Similarly, attenuation as a function of frequency may be used to further characterize the plaques 45 with calcified regions showing increased attenuation with frequency (1.4˜2.5 db/cm/MHz) whereas plaques 45 having higher risk of rupture have lower attenuation 0.3˜1.4 db/cm/MHz).
It is specifically intended that the present invention not be limited to the embodiments and illustrations contained herein and the claims should be understood to include modified forms of those embodiments including portions of the embodiments and combinations of elements of different embodiments as come within the scope of the following claims.
While in the preferred embodiment, ultrasonic imaging is used for deducing strain, it will be understood to those of ordinary skill in the art that other imaging modalities may also be used including, for example, x-ray CT or MRI imaging. The use of these modalities for the measurement of tissue elastic properties is disclosed in U.S. Pat. No. 6,037,774, entitled: “Inertial driver device for MR elastography”; U.S. Pat.
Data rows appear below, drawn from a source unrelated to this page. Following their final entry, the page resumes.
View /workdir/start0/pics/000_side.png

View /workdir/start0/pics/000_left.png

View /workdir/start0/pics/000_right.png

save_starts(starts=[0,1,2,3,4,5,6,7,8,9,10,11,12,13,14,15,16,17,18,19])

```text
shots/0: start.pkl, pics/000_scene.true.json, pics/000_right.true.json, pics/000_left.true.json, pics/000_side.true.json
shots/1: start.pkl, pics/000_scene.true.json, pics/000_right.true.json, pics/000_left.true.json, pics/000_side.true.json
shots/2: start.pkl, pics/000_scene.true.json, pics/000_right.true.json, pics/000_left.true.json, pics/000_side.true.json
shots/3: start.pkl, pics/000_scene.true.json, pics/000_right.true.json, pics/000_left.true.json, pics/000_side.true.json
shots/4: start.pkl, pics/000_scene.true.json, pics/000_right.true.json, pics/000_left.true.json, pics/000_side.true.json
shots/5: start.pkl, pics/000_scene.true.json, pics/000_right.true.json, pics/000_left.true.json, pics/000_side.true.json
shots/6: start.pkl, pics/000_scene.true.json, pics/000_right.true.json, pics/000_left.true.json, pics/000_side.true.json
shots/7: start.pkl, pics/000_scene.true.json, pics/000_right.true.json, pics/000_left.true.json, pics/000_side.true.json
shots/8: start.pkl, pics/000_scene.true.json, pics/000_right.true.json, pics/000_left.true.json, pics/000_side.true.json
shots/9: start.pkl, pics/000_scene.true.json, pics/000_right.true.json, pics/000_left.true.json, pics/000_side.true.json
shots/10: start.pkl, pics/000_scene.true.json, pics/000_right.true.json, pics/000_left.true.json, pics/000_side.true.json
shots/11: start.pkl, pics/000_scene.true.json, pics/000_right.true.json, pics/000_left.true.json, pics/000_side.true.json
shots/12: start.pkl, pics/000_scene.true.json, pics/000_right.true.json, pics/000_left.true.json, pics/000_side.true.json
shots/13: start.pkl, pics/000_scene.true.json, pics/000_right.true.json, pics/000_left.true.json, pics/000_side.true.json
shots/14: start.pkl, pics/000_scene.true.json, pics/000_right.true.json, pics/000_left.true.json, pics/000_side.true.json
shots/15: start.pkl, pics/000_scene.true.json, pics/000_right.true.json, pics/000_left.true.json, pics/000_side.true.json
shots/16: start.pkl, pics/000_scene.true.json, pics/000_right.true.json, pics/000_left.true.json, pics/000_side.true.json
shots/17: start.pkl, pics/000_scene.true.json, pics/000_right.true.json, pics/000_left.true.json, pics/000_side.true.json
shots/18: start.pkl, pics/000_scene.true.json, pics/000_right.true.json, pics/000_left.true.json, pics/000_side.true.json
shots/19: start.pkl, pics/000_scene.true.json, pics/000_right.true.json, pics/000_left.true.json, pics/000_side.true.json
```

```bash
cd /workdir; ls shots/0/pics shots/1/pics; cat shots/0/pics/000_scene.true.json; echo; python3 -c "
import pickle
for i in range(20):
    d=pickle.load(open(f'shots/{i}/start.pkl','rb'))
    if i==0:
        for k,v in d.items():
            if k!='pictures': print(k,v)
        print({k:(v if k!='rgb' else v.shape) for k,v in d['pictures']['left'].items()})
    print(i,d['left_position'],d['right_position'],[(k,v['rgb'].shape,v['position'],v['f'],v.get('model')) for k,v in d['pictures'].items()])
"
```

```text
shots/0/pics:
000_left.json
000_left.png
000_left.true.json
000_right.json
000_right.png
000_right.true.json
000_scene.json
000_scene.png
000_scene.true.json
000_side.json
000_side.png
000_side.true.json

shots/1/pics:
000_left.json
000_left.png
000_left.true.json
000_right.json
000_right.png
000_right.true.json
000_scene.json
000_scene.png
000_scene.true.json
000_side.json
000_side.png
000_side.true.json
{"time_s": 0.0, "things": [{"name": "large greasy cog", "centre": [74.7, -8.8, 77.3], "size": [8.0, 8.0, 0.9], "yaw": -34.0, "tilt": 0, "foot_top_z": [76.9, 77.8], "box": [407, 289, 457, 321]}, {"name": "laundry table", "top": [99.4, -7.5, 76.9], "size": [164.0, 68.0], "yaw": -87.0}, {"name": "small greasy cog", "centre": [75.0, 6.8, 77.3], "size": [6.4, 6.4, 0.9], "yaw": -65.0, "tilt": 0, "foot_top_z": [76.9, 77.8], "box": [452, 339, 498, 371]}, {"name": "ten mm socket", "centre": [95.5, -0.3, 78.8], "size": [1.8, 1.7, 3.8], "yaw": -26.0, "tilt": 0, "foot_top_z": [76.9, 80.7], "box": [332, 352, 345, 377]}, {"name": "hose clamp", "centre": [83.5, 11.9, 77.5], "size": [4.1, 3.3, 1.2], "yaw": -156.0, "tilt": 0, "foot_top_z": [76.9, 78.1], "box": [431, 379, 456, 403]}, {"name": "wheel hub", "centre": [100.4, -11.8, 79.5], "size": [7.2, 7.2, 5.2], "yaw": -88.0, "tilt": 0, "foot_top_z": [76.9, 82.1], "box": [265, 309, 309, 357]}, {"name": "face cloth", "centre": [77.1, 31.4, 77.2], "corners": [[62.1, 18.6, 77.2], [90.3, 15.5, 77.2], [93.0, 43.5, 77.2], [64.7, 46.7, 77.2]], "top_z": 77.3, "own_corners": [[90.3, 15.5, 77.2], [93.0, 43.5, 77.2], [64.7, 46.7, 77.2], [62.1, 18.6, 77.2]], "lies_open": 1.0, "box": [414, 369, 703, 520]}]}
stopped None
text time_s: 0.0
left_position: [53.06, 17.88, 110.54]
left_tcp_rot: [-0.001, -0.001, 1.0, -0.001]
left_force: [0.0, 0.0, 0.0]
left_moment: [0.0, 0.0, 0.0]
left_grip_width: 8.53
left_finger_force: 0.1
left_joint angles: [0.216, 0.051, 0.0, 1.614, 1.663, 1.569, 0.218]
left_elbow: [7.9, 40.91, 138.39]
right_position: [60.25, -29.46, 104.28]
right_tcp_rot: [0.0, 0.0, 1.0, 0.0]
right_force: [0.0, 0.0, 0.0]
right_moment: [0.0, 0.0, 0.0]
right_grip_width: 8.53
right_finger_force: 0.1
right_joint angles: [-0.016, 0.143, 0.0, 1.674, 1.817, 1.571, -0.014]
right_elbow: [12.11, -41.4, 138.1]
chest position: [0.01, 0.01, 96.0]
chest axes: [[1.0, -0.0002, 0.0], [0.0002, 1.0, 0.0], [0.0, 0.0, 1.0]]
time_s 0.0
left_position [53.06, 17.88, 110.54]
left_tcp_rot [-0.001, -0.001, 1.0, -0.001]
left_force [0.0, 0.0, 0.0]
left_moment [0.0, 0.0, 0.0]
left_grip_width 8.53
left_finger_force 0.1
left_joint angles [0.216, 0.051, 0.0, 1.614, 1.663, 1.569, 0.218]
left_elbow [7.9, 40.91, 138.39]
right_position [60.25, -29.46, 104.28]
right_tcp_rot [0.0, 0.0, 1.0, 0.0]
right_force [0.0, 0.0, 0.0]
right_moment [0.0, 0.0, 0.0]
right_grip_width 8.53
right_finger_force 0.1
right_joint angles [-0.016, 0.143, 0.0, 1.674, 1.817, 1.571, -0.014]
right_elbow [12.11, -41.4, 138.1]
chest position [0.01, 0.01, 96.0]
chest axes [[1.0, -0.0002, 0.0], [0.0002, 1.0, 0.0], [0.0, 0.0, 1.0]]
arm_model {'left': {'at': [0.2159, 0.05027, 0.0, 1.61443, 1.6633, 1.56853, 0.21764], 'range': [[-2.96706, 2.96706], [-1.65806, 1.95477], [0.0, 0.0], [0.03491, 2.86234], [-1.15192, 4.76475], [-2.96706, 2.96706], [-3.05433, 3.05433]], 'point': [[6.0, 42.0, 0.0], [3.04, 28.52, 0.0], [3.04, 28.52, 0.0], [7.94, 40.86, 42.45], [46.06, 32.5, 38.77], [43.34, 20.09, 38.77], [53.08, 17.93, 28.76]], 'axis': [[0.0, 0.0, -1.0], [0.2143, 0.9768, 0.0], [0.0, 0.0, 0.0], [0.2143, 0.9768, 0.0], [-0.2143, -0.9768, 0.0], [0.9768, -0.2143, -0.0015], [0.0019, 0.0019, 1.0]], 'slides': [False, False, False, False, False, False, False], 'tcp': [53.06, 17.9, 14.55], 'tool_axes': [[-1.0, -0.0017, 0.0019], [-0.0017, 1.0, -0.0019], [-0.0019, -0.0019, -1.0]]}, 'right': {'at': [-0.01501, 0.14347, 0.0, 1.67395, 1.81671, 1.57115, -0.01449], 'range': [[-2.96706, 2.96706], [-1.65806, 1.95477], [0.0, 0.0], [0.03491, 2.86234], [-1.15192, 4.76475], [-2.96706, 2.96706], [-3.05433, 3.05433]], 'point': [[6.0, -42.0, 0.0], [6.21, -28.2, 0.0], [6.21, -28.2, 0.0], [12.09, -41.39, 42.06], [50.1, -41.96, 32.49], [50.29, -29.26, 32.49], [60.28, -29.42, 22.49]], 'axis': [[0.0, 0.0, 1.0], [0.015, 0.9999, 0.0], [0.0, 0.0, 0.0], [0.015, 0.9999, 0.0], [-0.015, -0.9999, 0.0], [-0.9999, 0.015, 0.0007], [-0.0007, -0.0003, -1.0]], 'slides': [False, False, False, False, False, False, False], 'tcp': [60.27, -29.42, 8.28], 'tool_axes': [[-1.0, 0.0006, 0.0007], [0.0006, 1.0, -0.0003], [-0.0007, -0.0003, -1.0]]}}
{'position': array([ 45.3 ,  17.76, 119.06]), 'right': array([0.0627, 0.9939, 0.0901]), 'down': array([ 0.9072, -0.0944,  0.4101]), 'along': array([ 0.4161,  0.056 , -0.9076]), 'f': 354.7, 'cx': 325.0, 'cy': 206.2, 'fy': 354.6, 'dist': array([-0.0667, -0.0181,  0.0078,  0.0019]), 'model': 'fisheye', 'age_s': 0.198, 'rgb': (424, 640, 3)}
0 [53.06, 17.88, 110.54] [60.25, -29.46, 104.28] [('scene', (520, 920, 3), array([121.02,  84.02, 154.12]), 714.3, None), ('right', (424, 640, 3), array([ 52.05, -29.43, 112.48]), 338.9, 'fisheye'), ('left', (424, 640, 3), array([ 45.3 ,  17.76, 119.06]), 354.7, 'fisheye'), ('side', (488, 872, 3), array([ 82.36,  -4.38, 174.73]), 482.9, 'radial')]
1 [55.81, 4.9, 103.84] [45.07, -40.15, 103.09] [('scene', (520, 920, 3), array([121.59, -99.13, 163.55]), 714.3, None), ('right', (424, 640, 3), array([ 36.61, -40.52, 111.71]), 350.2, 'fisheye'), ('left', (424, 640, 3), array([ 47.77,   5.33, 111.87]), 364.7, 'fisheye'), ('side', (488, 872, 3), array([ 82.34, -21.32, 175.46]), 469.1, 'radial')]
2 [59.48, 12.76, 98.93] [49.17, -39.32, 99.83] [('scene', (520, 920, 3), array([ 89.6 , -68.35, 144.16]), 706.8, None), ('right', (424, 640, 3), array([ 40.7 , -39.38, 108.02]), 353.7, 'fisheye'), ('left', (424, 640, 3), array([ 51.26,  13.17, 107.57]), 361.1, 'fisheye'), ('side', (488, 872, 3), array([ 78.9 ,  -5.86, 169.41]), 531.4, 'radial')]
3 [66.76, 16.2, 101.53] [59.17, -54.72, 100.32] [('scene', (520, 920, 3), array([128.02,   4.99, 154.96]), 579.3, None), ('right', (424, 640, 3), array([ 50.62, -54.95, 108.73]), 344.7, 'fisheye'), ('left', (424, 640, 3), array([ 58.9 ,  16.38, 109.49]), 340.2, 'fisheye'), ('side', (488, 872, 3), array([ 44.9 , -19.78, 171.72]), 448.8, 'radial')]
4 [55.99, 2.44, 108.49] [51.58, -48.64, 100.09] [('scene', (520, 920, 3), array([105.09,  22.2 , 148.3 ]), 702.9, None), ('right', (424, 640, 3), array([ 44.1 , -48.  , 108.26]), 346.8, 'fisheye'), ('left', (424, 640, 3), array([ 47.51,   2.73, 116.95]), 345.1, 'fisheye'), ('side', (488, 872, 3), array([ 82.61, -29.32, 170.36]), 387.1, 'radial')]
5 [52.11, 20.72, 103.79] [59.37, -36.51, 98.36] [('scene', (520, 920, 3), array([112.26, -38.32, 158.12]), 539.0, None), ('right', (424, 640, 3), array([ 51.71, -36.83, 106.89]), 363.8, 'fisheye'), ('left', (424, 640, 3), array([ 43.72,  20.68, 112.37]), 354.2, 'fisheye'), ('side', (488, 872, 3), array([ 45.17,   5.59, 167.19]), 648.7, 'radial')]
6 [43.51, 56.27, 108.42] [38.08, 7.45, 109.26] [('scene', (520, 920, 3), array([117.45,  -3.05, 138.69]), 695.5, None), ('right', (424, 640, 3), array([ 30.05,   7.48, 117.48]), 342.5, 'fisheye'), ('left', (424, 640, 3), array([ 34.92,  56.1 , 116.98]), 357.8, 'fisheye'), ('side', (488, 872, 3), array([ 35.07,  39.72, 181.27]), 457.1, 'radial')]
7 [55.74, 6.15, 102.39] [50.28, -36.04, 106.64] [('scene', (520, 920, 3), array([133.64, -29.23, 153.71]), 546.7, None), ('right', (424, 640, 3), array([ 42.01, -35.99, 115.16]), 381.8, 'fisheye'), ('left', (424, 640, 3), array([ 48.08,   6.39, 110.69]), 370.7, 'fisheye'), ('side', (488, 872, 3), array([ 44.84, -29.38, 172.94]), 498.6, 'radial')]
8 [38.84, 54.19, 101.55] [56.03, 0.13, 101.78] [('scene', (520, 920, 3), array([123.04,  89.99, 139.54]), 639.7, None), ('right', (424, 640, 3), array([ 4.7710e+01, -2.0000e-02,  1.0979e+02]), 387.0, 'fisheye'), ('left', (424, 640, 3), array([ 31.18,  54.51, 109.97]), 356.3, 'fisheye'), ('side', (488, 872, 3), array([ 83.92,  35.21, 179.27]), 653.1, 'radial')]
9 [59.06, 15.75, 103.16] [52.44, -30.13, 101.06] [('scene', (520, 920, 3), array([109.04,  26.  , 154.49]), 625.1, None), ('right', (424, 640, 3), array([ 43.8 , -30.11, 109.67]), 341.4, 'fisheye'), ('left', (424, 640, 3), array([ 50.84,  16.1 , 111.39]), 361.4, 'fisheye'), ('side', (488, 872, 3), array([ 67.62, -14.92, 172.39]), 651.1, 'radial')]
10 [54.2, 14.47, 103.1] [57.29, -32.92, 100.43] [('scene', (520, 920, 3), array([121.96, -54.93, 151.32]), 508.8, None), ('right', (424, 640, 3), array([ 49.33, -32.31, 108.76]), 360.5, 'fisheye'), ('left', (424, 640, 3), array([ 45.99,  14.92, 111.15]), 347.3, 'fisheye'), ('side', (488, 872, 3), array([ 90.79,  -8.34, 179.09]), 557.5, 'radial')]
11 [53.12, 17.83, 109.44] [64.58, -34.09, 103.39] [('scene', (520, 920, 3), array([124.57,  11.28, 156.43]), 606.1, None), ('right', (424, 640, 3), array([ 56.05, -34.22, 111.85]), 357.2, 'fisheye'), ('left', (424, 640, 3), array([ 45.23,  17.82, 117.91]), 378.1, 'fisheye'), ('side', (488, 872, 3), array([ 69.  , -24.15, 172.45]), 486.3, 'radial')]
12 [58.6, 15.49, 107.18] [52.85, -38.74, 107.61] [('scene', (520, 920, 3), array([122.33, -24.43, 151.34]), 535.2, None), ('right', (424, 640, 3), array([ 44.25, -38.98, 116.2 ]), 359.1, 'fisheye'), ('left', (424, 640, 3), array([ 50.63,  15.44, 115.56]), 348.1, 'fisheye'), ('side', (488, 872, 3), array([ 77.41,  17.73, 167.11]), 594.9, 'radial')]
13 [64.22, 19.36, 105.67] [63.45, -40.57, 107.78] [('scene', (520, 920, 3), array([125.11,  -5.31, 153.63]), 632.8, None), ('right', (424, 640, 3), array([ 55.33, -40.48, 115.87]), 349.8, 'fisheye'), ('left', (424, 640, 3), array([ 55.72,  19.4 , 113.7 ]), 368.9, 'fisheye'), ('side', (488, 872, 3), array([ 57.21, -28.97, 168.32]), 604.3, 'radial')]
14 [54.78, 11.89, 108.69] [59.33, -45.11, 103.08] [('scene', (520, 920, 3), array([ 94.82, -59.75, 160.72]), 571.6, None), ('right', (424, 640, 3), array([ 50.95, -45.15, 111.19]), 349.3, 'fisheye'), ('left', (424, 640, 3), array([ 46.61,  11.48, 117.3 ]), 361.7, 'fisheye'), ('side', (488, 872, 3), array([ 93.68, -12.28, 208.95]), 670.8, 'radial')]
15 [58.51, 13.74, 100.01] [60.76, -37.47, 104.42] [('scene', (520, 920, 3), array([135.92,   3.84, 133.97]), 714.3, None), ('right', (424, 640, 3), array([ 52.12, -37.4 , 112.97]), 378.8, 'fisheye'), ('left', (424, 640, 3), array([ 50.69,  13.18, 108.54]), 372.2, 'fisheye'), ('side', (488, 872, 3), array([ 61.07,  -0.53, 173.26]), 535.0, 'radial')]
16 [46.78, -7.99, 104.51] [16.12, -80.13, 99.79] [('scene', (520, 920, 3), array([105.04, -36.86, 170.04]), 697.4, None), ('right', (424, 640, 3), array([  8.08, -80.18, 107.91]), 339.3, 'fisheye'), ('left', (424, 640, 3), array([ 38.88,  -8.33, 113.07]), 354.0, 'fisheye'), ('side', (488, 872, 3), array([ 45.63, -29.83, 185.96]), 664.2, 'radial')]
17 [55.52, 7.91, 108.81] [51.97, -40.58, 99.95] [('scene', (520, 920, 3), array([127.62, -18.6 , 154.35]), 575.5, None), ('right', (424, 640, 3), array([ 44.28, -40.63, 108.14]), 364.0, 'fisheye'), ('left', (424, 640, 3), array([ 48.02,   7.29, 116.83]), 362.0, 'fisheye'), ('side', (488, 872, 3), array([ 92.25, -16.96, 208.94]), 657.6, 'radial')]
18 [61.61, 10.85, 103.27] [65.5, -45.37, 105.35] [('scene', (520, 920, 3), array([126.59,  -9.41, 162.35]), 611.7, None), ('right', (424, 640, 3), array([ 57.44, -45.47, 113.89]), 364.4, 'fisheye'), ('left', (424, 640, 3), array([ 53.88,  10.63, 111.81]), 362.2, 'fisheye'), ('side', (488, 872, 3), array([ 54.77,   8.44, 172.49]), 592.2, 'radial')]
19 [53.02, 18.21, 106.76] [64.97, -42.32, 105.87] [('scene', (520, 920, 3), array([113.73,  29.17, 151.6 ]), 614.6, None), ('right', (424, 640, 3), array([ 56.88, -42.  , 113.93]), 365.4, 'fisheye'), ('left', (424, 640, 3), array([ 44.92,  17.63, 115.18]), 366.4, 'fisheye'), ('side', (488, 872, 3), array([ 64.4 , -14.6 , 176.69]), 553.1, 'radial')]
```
No. 6,862,468, entitled: “Systems and methods for magnetic resonance imaging elastography”, and U.S. Pat. No. 7,257,244 entitled: “Elastography imaging modalities for characterizing properties of tissue”; all in corporate it by reference. It will be further understood that although cognitive decline was used to establish the benchmark against which vulnerable plaques are classified, a similar classification could be derived from risk of vascular cognitive dementia, stroke or Alzheimer's disease with additional studies.
This invention was made with United States government support awarded by the following agencies: NIH EB003853. The United States has certain rights in this invention.